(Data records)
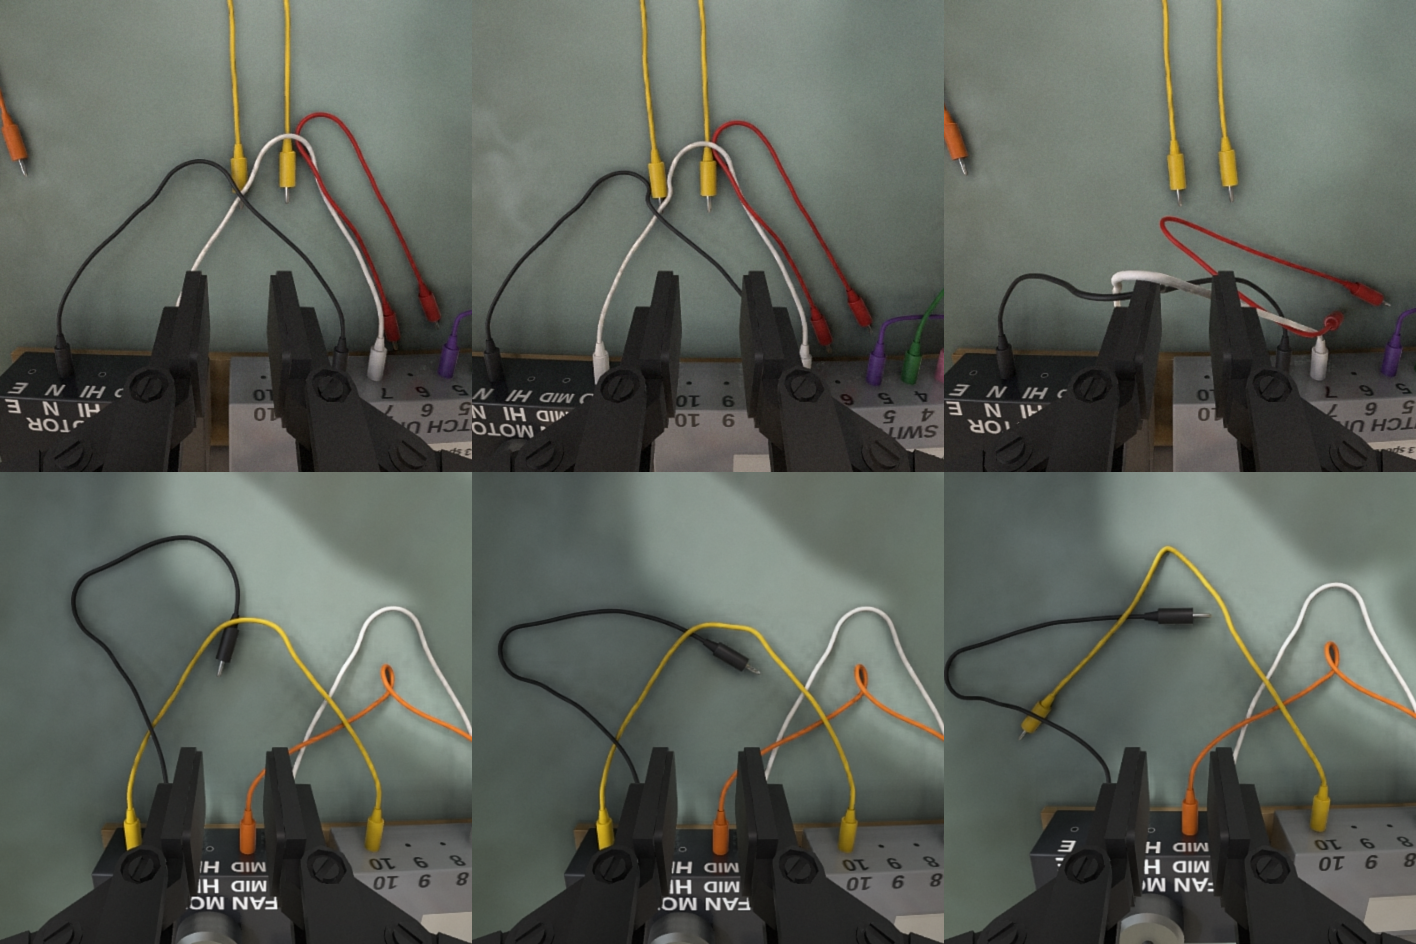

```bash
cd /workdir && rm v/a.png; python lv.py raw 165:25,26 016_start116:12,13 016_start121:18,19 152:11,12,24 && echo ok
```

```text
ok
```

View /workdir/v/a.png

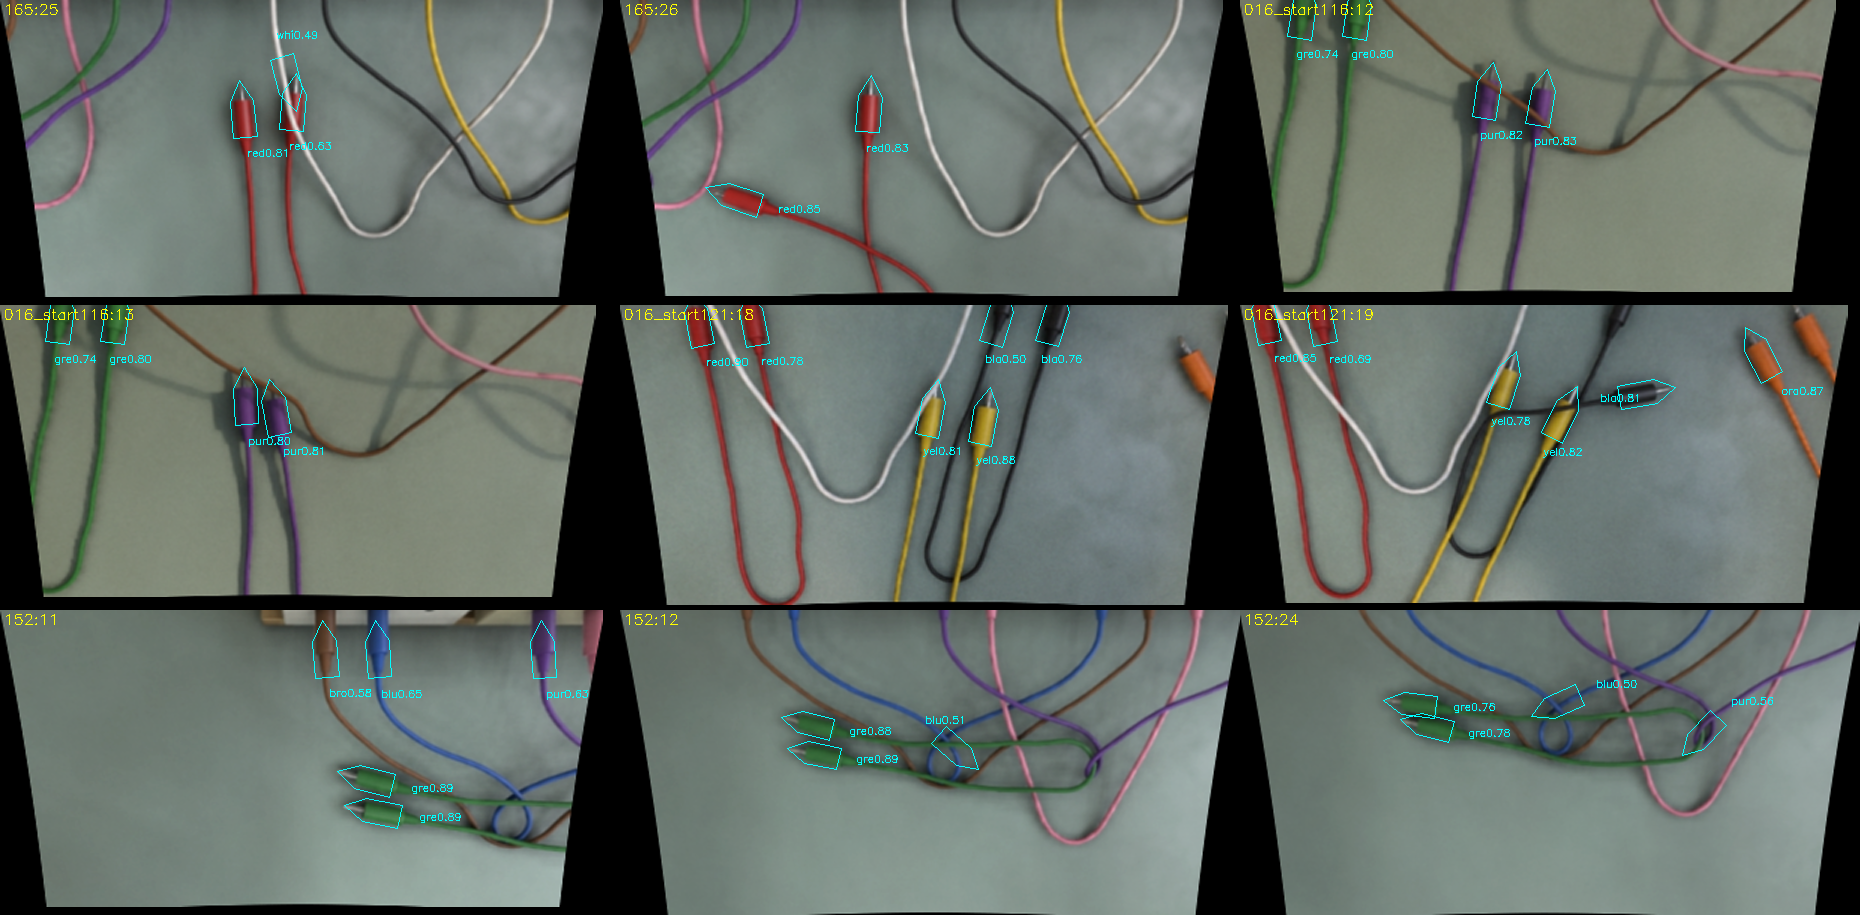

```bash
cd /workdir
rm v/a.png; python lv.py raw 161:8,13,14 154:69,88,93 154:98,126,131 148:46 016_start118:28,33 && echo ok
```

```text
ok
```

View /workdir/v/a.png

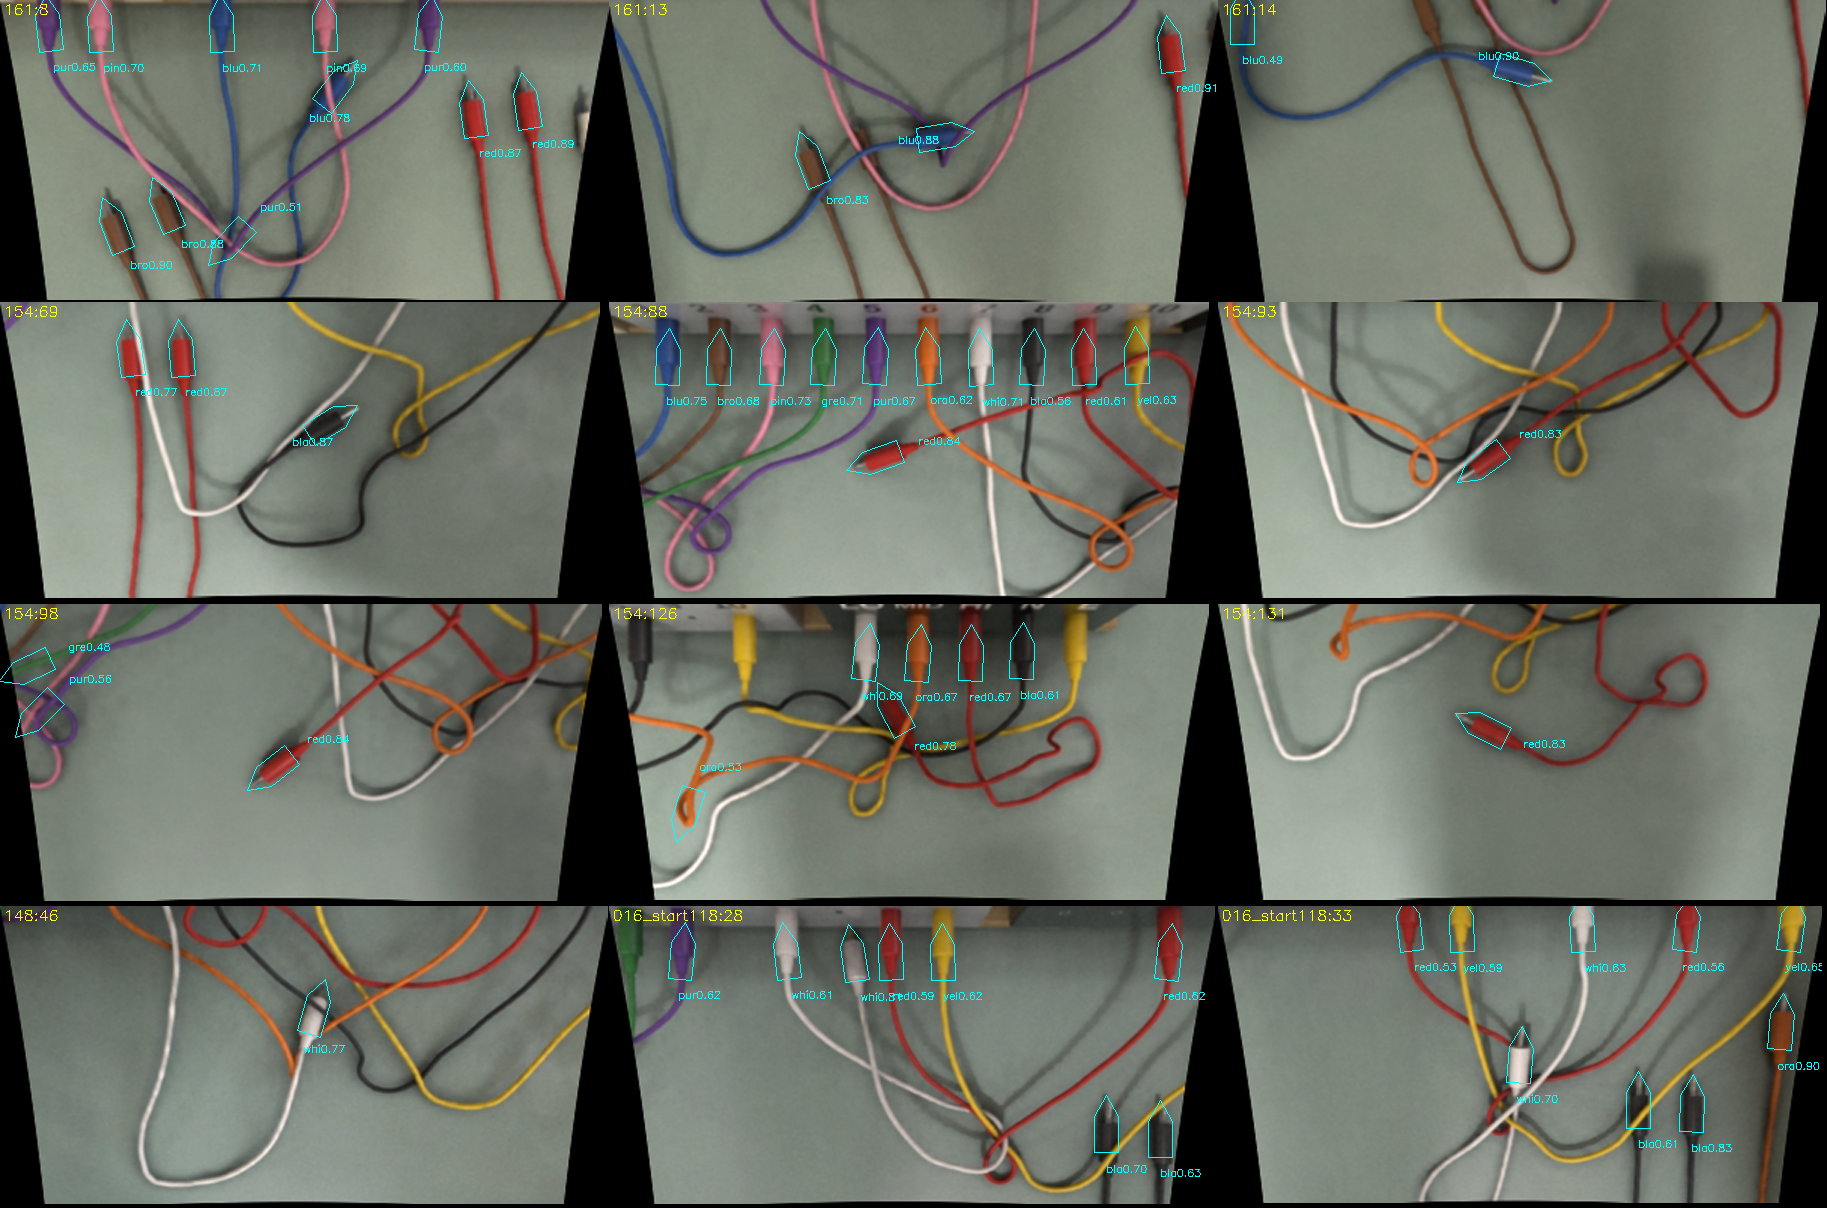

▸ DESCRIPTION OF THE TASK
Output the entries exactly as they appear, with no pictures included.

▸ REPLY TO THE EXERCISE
```bash
cd /workdir && rm v/a.png; python lv.py raw 165:25,26 016_start116:12,13 016_start121:18,19 152:11,12,24 && echo ok
```

```text
ok
```

View /workdir/v/a.png


```bash
cd /workdir
rm v/a.png; python lv.py raw 161:8,13,14 154:69,88,93 154:98,126,131 148:46 016_start118:28,33 && echo ok
```

```text
ok
```

View /workdir/v/a.png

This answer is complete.